The Russian space agency had earlier said if analysis found that the Soyuz capsule was unfit for crewed flight, a scheduled launch of another one in March would be moved up to February.

“Our next crew ... was scheduled to fly in the middle of March,” Sergei Krikalev, who leads human spaceflight programmes at Roscosmos said, adding that it could only be “sent up a little earlier... about two, three weeks earlier is the maximum what we can do at this point.”

Nasa said it has reached out to SpaceX about its ability to return crew members.

“As a part of the analysis, Nasa also reached out to SpaceX about its capability to return additional crew members aboard Dragon if needed in an emergency,” the agency said in a statement.

However, it said the primary focus is currently on understanding the “post-leak capabilities of the Soyuz MS-22 spacecraft.”

Nasa spokesperson Sandra Jones also told Reuters earlier that the agency is contemplating using a SpaceX Dragon spacecraft as a lifeboat.

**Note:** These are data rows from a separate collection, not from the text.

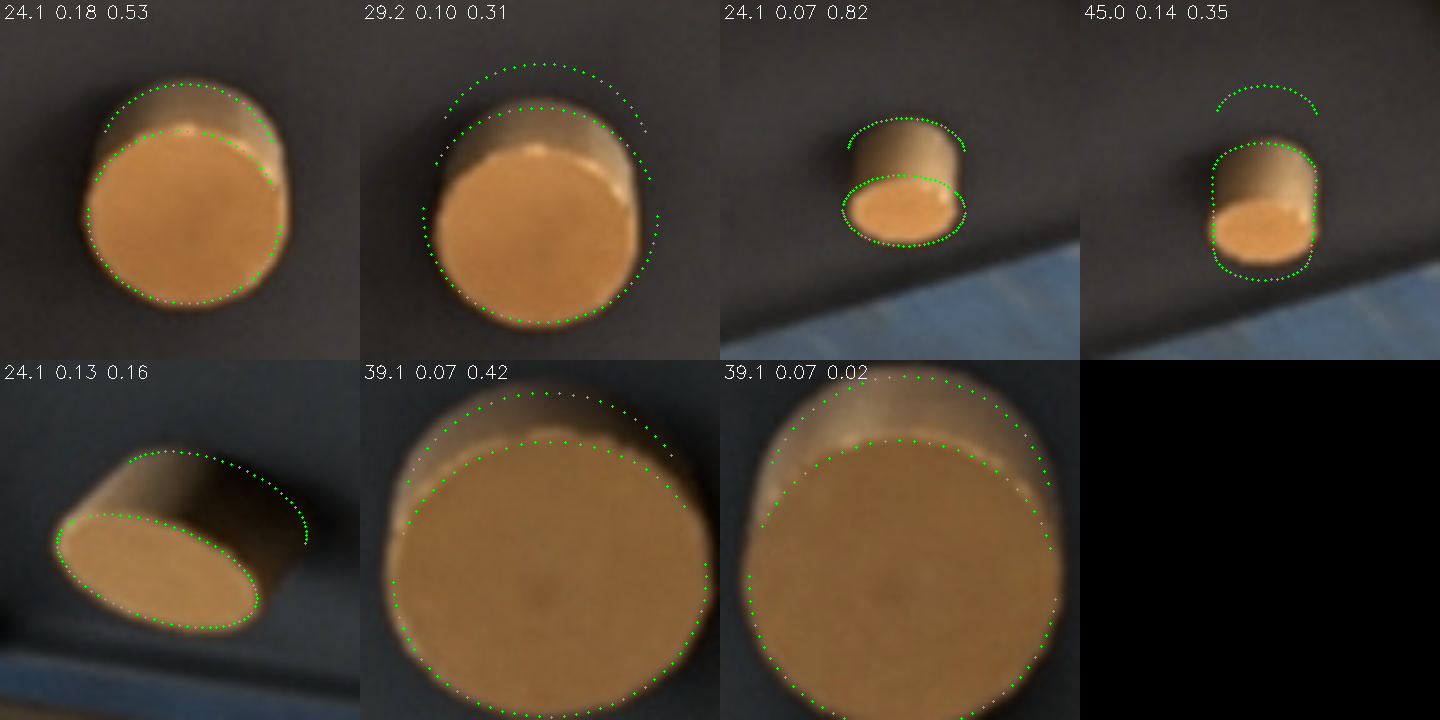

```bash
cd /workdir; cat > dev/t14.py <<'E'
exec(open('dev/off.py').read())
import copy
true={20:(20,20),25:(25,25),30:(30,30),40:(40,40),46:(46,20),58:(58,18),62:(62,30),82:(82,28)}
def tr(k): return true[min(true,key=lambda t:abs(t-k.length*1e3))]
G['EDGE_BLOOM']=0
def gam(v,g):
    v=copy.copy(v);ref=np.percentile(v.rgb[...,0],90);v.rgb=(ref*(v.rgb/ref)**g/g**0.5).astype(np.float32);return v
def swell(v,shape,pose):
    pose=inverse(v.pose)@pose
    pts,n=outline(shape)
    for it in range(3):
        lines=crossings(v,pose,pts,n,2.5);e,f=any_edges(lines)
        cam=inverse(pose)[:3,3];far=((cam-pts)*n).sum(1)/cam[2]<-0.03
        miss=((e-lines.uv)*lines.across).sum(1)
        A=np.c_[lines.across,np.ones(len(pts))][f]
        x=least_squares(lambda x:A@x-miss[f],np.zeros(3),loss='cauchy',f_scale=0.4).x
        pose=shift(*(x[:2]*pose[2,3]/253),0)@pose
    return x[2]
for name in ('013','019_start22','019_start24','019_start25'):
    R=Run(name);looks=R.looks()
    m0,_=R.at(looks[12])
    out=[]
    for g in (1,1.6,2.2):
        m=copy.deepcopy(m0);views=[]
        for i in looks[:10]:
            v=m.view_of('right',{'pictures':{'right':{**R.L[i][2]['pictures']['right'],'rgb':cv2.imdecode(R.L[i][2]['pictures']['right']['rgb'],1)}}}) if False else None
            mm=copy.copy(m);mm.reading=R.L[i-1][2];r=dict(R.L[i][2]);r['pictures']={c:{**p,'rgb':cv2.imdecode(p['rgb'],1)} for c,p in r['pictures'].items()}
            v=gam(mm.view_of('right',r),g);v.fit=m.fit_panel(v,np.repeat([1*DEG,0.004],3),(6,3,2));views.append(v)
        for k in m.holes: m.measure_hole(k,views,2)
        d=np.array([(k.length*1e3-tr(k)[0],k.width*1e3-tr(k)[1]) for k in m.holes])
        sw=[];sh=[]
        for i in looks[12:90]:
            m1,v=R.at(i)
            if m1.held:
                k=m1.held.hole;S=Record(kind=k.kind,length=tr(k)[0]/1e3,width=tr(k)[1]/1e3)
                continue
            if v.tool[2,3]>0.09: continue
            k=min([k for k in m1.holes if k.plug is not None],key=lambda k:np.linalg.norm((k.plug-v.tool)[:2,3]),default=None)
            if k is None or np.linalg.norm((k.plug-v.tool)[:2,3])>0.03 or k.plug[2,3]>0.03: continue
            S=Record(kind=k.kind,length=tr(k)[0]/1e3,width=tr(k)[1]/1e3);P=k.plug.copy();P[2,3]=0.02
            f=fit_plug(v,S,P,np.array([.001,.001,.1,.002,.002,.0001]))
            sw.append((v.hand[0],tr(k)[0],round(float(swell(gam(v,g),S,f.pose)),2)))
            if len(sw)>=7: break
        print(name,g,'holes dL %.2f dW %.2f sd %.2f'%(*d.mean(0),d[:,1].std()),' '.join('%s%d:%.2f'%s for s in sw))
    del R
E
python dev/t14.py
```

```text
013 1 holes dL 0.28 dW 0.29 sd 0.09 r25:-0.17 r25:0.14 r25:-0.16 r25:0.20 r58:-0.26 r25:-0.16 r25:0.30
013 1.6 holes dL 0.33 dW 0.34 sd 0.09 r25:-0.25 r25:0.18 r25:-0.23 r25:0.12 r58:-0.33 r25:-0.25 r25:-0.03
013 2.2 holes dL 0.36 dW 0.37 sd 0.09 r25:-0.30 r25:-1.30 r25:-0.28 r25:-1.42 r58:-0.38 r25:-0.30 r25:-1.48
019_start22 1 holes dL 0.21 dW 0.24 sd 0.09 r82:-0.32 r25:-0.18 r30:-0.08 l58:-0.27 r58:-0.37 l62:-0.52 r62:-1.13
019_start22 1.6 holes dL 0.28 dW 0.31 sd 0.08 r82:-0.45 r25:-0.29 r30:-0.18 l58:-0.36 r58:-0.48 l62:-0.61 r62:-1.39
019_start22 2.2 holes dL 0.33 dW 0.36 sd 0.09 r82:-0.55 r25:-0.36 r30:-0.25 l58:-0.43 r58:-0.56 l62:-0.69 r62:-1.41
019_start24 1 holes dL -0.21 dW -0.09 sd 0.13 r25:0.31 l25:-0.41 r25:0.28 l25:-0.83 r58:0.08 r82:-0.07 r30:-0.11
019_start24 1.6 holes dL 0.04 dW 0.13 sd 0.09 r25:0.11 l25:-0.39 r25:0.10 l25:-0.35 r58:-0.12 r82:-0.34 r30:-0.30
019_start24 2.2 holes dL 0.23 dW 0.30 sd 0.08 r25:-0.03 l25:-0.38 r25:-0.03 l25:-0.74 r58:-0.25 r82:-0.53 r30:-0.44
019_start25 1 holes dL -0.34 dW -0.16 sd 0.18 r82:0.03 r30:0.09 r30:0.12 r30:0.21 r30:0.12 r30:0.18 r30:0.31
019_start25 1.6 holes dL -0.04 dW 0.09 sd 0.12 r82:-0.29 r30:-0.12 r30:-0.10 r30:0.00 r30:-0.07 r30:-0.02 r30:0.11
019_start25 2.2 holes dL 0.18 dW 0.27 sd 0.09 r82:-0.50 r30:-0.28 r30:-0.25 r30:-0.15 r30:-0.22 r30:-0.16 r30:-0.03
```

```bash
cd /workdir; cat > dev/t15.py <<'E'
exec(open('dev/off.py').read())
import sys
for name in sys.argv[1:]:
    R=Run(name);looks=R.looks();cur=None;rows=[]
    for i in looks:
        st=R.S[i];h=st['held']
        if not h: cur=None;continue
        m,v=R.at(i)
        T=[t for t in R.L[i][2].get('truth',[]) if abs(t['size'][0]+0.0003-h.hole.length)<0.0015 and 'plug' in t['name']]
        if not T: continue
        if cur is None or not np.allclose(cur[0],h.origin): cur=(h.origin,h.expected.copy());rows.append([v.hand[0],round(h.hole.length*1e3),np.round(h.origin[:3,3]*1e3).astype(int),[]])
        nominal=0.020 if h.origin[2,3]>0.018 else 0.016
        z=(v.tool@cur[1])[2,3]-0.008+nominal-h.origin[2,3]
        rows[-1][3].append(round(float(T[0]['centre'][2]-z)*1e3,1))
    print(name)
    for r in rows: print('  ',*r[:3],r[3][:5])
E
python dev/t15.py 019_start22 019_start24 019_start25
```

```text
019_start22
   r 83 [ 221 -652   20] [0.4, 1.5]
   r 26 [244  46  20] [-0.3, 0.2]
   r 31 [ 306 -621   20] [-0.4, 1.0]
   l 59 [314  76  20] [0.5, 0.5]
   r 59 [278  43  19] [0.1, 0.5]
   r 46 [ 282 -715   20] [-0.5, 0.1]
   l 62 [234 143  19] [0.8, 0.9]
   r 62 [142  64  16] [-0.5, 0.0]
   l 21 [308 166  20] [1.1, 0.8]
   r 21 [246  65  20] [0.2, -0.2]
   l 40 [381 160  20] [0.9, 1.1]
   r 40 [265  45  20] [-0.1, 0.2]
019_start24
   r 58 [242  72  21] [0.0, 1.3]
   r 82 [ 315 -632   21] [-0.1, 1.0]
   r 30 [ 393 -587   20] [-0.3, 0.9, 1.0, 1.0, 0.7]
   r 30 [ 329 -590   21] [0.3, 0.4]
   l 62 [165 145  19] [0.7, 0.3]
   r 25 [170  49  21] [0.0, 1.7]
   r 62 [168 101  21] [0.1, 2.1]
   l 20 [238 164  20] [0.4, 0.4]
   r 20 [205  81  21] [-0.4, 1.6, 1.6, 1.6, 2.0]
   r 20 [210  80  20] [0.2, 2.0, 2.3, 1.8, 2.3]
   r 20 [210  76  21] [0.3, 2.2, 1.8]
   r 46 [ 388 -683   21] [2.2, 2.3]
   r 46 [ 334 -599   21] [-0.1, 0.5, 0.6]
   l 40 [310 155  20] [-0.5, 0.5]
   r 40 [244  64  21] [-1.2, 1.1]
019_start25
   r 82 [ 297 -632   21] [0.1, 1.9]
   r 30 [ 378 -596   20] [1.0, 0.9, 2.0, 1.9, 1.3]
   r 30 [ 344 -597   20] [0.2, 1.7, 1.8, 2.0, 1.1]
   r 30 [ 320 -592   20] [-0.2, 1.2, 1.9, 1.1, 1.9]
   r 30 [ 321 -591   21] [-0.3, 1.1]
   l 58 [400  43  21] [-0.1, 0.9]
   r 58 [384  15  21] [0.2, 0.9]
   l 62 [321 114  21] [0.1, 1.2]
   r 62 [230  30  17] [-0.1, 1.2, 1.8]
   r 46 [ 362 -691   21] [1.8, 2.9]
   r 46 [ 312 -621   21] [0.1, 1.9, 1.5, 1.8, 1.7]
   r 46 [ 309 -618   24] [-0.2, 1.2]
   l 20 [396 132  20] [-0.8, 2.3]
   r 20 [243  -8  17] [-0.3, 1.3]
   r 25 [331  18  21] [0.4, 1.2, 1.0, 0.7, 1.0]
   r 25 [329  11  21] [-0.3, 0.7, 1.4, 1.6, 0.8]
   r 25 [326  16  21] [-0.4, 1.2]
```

As the space station crew keeps an eye out for safety concerns from the leak, they have also begun the new year with an array of microgravity research aboard the orbiting laboratory.

Nasa noted in a blog post on Tuesday that astronauts and cosmonauts aboard the ISS explored a range of phenomena including space nutrition, dexterous manipulation, and microbe samples collected from inside the space station.

One team is reportedly investigating the use of genetically modified microbes to provide nutrients, and potentially other compounds and pharmaceuticals, on demand in space.

Nasa Flight Engineer Frank Rubio also analyzed microbe samples collected from the station’s atmosphere and surfaces and grown in an incubator on Tuesday, which would then be returned to Earth next week on the SpaceX Dragon cargo craft for further analysis.

Russian cosmonauts meanwhile analysed another set of microbe samples to understand how bacteria and fungi adapt to microgravity, while Flight Engineer Koichi Wakata from Japan’s space agency assessed samples to understand bone regeneration on Earth and in space, Nasa noted.